She listed them in her head as she passed through the dark rooms and laughed to herself when she passed the dining table and its chairs all neatly tucked into a straight row. The chairs were covered in heavy brocade now. They hadn’t always been. When she had first come to Paris, years ago, she had given a dinner party for the people who could help or hurt her new couture business. Her father, the medieval scholar, had taught her that: pay as much attention to potential enemies as to friends, or the battle is already lost.

Because she was very broke those first years and very inexperienced—admit it, she told herself, you knew nothing about fabrics—she’d had her dining room chairs covered with a cheap white rubbery material. The evening of her debut dinner party fifteen years before had been warm. Too warm. As the people sat and chattered and drank the champagne—you may skimp on many things, but not on the wine, it must always be the best—the heat of the evening had begun to melt the rubber fabric.

When her guests rose to leave, they all had white skeletal imprints emblazoned on the backs of their dresses and trousers, rubbery imprints on their thighs and buttocks.
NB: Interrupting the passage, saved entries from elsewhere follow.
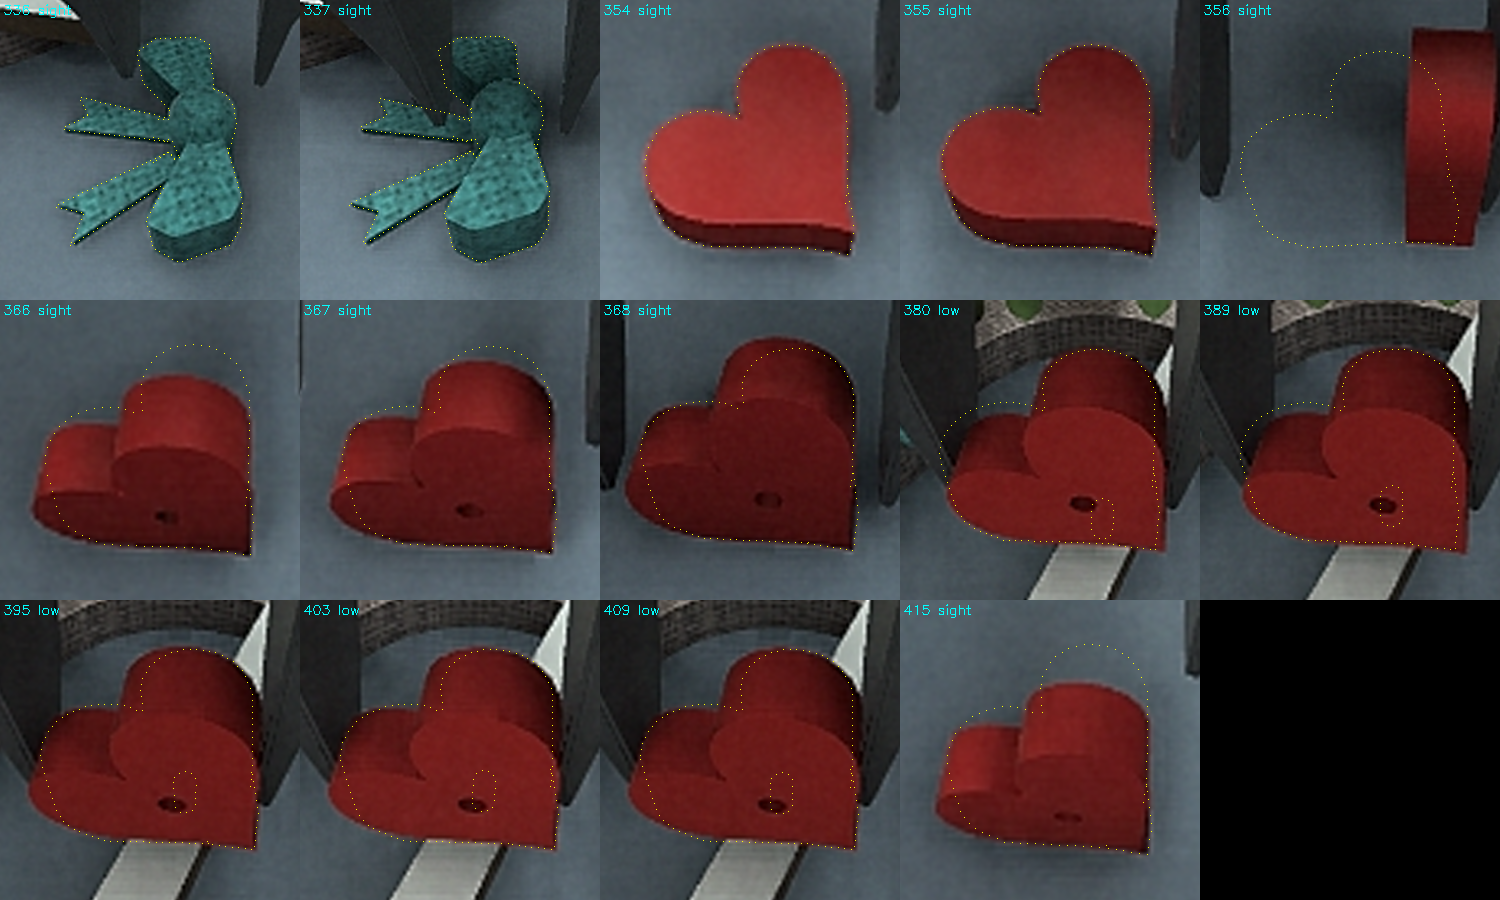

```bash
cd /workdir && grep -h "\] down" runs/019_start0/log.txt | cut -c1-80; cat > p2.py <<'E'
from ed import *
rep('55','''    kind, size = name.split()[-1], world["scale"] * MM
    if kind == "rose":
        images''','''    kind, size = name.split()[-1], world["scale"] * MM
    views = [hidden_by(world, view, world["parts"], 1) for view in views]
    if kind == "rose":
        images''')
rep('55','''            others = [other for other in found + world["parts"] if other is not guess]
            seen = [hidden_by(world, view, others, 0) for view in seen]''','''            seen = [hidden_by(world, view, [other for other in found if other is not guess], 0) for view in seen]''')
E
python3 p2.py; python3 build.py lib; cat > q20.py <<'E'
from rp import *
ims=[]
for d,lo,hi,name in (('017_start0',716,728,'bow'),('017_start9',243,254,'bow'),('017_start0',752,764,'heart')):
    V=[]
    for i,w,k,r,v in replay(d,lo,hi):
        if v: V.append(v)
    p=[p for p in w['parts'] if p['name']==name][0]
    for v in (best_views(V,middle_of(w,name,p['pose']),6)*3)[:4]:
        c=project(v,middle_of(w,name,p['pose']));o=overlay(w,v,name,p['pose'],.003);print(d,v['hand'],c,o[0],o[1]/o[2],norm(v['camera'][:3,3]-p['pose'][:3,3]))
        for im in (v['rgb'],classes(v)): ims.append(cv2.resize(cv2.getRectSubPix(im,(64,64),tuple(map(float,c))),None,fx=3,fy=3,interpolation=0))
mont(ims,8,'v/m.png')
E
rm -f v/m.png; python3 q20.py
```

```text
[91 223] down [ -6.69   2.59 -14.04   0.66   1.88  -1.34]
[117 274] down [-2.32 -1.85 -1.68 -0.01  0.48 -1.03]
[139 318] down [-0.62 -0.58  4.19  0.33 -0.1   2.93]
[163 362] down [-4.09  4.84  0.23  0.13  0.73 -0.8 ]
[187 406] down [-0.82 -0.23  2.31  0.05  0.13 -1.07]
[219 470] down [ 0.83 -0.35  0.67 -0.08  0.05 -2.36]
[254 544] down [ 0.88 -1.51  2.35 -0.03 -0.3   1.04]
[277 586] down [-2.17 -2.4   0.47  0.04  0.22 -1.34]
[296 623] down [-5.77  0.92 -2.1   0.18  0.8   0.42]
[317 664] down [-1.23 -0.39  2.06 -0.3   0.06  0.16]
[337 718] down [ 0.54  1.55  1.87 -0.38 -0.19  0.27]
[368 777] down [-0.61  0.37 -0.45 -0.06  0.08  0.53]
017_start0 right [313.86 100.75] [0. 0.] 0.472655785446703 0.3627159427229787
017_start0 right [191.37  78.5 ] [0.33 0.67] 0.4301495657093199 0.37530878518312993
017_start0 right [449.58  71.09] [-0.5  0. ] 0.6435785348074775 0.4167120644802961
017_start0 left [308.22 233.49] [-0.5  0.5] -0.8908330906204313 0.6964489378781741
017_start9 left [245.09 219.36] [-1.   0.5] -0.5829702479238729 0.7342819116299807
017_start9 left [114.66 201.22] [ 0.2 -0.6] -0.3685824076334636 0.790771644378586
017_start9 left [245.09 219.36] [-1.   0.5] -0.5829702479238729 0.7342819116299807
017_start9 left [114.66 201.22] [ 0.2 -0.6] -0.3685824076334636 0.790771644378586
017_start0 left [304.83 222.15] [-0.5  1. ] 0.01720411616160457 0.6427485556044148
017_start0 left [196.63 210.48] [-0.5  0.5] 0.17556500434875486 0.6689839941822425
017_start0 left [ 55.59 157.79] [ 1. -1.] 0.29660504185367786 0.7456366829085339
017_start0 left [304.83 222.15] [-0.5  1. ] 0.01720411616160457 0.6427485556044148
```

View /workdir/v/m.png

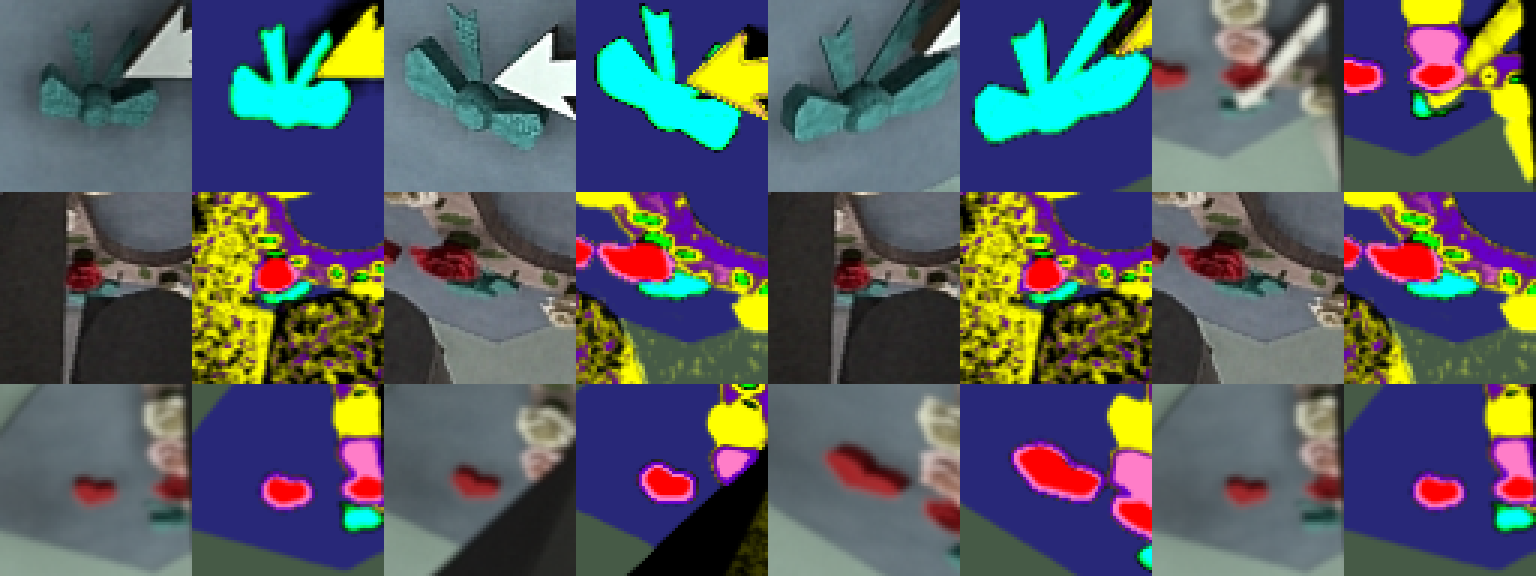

Schiap had rather liked the effect and used it, years later, in her famous, her infamous, skeleton dress. The bones under the flesh.

Chanel had been there that night. It was their first meeting and Schiap understood immediately that Chanel would be foe, not friend. When the guests rose after the long meal and discovered their ruined evening clothes, everyone had laughed, except Chanel. Her eyes had become dark beads of disapproval; the chill emanating from her had frozen the others. They all left rather hurriedly after that.

Another rumble of thunder, closer like a premonition of something huge and vicious stalking the land. Quick, into the cellar. Schiap always felt safe in the basement. Hers was very large, a series of vaulted rooms leading in and out of one another like a medieval cloister, and it reminded her of an illustration she had found in one of her father’s books, monks lined up at a long table in a vaulted room, quills in hands, heaven on their faces as they worked on their illuminated pages.

She’d had a similar table made for her cellar and had kept the room as bare as modern living allowed: there was no electricity, only oil lamps and candles, and everything was wood or stone, smelling of a pleasantly familiar damp.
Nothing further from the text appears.